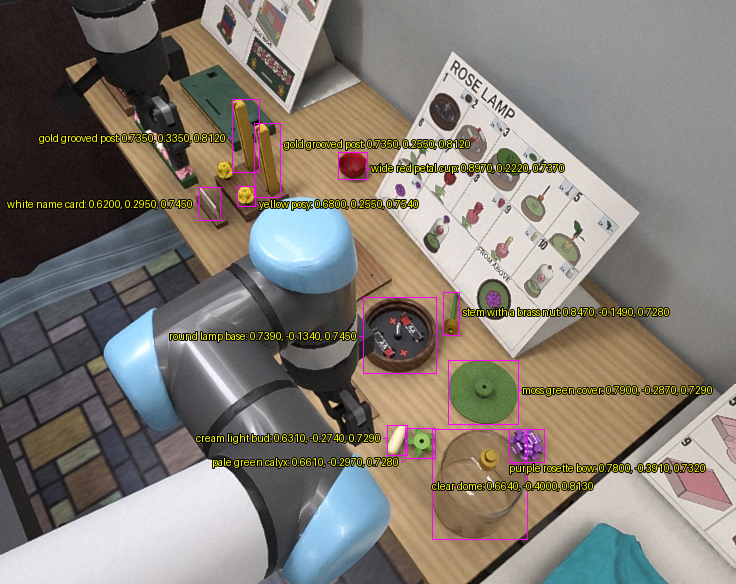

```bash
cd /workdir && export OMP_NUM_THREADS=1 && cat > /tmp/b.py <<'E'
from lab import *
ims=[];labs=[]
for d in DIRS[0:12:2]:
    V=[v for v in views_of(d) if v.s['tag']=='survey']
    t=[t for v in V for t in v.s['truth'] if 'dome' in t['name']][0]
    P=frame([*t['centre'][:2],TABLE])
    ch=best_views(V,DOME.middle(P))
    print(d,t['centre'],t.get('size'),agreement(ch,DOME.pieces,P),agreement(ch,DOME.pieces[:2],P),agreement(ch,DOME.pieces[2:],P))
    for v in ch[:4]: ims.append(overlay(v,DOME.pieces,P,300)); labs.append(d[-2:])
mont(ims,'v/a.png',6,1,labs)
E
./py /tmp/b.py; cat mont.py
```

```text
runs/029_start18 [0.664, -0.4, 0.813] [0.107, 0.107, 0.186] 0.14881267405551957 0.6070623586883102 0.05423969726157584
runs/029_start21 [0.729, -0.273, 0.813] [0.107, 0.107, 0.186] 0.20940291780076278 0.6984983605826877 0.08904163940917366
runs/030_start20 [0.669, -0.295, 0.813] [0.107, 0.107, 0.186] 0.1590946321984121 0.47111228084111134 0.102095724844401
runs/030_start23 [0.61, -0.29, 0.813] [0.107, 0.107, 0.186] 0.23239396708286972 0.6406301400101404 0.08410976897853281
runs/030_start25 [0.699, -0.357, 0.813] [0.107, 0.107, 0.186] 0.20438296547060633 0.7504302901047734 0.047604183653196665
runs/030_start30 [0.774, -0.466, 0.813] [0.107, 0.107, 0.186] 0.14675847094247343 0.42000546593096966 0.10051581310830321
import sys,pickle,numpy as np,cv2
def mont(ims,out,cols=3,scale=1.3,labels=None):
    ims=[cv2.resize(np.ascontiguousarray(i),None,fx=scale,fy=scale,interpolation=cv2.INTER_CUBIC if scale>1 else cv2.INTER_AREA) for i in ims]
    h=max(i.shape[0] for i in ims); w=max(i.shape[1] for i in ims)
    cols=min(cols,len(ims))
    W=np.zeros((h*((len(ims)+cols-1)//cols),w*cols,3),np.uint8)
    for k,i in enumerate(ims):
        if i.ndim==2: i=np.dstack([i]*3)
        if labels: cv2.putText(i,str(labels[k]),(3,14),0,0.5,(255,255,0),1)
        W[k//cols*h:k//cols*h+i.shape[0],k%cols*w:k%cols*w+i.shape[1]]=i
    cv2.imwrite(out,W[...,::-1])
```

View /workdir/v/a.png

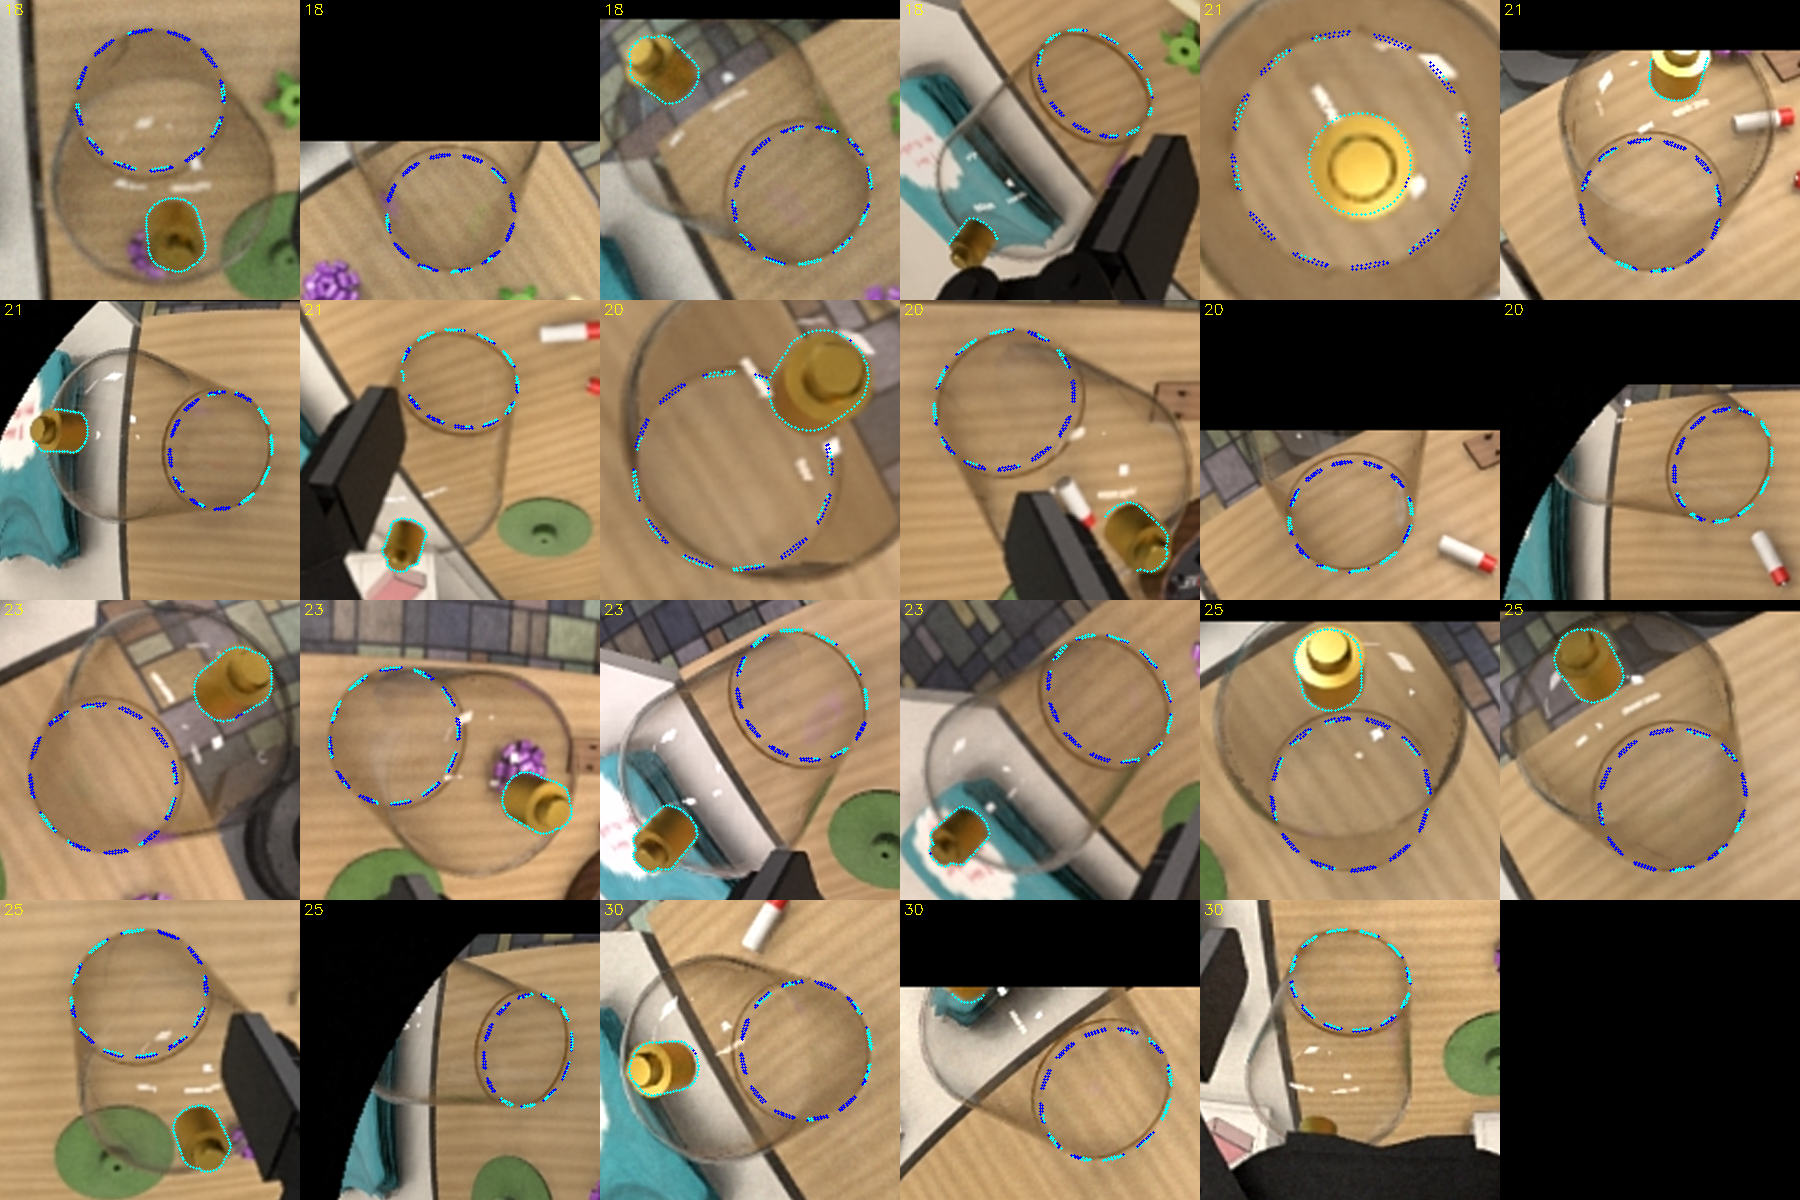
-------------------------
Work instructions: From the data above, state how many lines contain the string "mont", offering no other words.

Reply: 3